If over time commodity prices are falling relative to wages, commodities are becoming more abundant relative to human labor (meaning, of course, more affordable by workers). It’s unclear to me why recognition of the vital role of speculators undermines this point.
We are on the same team. Call it the team of market-praising economists, or the team that believes that economic progress is real.
Should our team yell “Touchdown!” and spike the ball because between 1980 and 2018 the price of bananas has fallen relative to wages?
The authors of Superabundance, and its many prominent blurbers (including Boudreaux) seem eager to say yes. I am more cautious. If we are entitled to spike the ball when commodity prices fall relative to wages, then we are giving license to the other team to spike the ball if commodity prices move in the other direction. Given the many factors that can affect commodity prices, and given the way that speculators must try to anticipate those factors and then respond to them, I don’t want to stake my team’s reputation on how those prices behave. If in 2028 the price of bananas relative to wages happens to be higher than it was in 1990, I don’t want to concede that this proves that markets need government intervention or economic progress is a chimera.
Boudreaux also objects to the term “exhaustible resource.” I agree that the connotations of the term “exhaustible” are problematic.
Instead, come up with a term for a resource that can either be extracted now or left where it is to be extracted later. With almost-ripe bananas, leaving them on the tree is not a viable option. With diamonds, oil, or zinc, there is a viable option to leave the resource in the ground.
The choice between leaving a resource where it is and extracting it now necessarily depends on the relationship between its price expected in the future and its price today. Your estimate of the future price can include a forecast for how new discoveries or new recovery methods might emerge. The interest rate also enters into the calculation. If the interest rate is high, you need the expected future price to be high in order to induce you to leave the resource in the ground.
My intuition is that if there were no surprises, prices of such resources will follow an upward path over time, in order for the holders of such resources to earn the rate of interest.

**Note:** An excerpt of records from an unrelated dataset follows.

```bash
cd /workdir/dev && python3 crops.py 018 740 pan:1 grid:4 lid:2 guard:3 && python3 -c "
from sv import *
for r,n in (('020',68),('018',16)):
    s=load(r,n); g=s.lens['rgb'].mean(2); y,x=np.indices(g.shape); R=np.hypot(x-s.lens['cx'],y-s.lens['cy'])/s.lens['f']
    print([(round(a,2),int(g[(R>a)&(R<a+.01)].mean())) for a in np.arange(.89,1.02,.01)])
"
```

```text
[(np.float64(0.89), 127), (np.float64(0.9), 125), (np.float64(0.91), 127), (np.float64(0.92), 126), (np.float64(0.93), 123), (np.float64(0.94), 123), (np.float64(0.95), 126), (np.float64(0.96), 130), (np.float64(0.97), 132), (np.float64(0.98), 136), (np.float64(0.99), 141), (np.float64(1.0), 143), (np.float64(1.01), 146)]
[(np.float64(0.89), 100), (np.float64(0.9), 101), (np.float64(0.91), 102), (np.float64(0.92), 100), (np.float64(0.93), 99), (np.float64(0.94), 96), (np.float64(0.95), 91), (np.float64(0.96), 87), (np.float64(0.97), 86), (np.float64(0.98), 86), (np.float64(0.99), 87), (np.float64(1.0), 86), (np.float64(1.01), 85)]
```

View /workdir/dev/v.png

If that intuition is correct (and there is a large literature on this subject, not all of which agrees with my intuition), then even if labor productivity generally rises you could still lose your bet that resource prices will rise less rapidly than wages.
In reality, unanticipated events are the most important factor in resource markets. And because unanticipated events can go in either direction, that adds to the risk that you could lose your bet that resource prices will rise less than wages.
Finally, both Don and a commenter on yesterday’s post suggested that “luxury boxes” are a different good than the box seats of 1966. True enough. But for me as a baseball fan, they are actually worse. You are farther from the playing field, and in fact you end up watching the game on television. What you get is a buffet of food and beverages, which are worth nowhere near the cost of ticket. If you take away the status element, there is no reason that I can see to prefer a “luxury box.”
And of course, in 1966 in St. Louis, you could watch Bob Gibson pitch a complete game in 2 hours, doing the same work it takes four pitchers four hours to do in 2022. Give me the 1966 baseball ticket any day!
"I don’t want to concede that this proves that markets need government intervention or economic progress is a chimera."
Seems to me that this is what the whole Tupy-Progress project has been about for years now. The government is always trying to legitimize more intervention by leveraging human instincts about shortages and scarcity and implying a species of market failure that justifies the increased role and exercise of political power, and Tupy's job is to use the history of innovation to push back against such fearful impulses and encourage people to presume that under a dynamic instead of static analysis, we can reasonably extrapolate that trend into the future and expect it to continue, but only insofar as market incentives and mechanisms are allowed to operate without too much encumbrance.
The trouble is that this isn't actually an argument that real progress in certain fields will continue, as trends don't make for physical arguments tethered to empirical measurements and natural laws. There are indeed plenty of examples of exhaustable resources, there is no sense denying it. I'd go much further and say that for physical stuff, there is no such thing as an *inexhaustible* resource because everything is exhaustable in terms of there can only be so much of anything composed of matter which hasn't been reduced to its highest entropy. The universe started with a certain amount of negative entropy - the real "ultimate resource", it is going away, we can't do anything without spending at least a little of it down, and there's nothing anyone will ever be able to do about that. Try to use it wisely or 'effectively', I guess.
It would be better to stick to simple arguments based in straightforward economic reasoning that explains that in a normally functioning market with prices that clear demand and supply there is no such thing as a 'shortage' as a valid concept, that surprises and price swings happen as a normal incident of life, and that problems with prices and supply are much more likely due to various kinds of government failure than market failure.
For those of us that have worked in the exploration and production of minerals, what you call "unanticipated events" we call hard work coming to fruition.